Masuk ke ruangan siaran, sedang
disiarkan acara interaktif dalam bahasa Banjarmasin. Sang penyiar
langsung meminta saya ikut bergabung karena yakin saya mengerti
bahasa Banjarmasin. Maka saya pun terlibat dalam acara itu
menggunakan bahasa Banjarmasin sebisanya saja, secara pasif, layaknya
David Carradine berbahasa Inggeris dalam serial TV 'Kungfu'. Saya
memang mengerti bahasa Banjarmasin karena sejak menikah dengan isteri
saya, orang Banjarmasin, Gusti Syahriah tahun 1972, sehari-harinya
isteri saya berbicara dalam bahasa ibunya itu. Jadi lama-lama saya
mengerti juga. Yang membanggakan saya, ternyata para penelpon berasal
dari berbagai daerah di luar kota Banjarmasin yang ratusan kilometer
jauhnya. Ini berarti RRI masih didengarkan orang di tempat-tempat
yang jauh sekalipun. Saya tidak tahu apa masih ada kawasan 'blank
spot' atau kawasan tidak bisa menangkap siaran RRI. Semasa bertugas
di RRI Singaraja tahun 1992-1997, kawasan 'blank spot' itu mencapai
40%. Ini menurut perkiraan saja. Tidak ada riset untuk itu karena
biayanya sangat mahal.
Saya merenung, seandainya RRI
menyediakan Unit Riset dalam organisasinya, tentu akan lebih baik.

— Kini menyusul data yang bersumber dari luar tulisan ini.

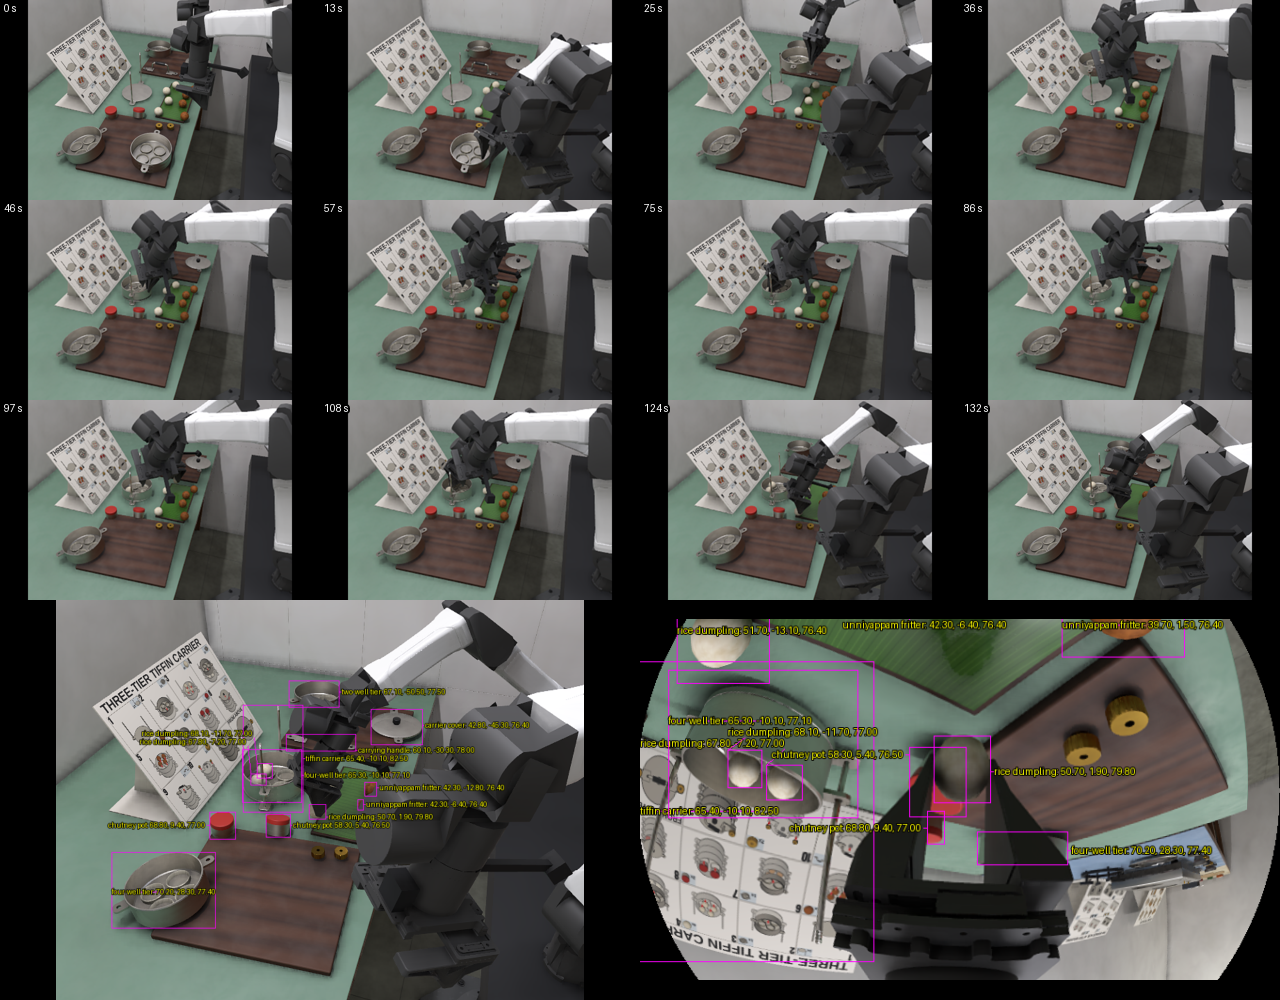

Melalui riset dapat diketahui berapa jam sebetulnya yang diperlukan
sebuah stasiun RRI untuk siaran setiap harinya, acara-acara apa saja
yang diperlukan pendengar. Jadi bukan berdasar perkiraan atau asumsi
belaka. Juga dapat diketahui berapa karyawan yang diperlukan. Tidak
seperti di zaman saya bertugas dulu, stasiun RRI di seluruh
Indonesia punya karyawan rata-rata di atas 100 orang. Sebagai
perbandingan, sebuah stasiun radio daerah di Swedia hanya punya
karyawan 38 orang.
Acara interaktif juga
melibatkan cucu adik isteri saya, Radit, yang menjadi juara 2 Bintang
Radio RRI Banjarmasin. Jadi saya,walaupun orang Minang, adalah juga
kakek atau 'Kai' si Radith. Suasana pun menjadi lebih meriah dengan
kehadiran penyanyi belia yang sedang berjuag meniti kaerier itu.
Satu jam di RRI Banjarmasin
pukul 1100-1200 membangkitkan kenangan ketika bertugas dulu yang
penuh suka duka, berpanas berhujan, tidur di atas meja kantor karena
kemalaman tidak ada lagi angkot Imbalannya ada banyak kesenangan
mulai dari ikut rombongan menteri atau presiden ke daerah-daerah,
bekerja di Negeri Belanda dua tahun dan naik haji abidin tahun 1995.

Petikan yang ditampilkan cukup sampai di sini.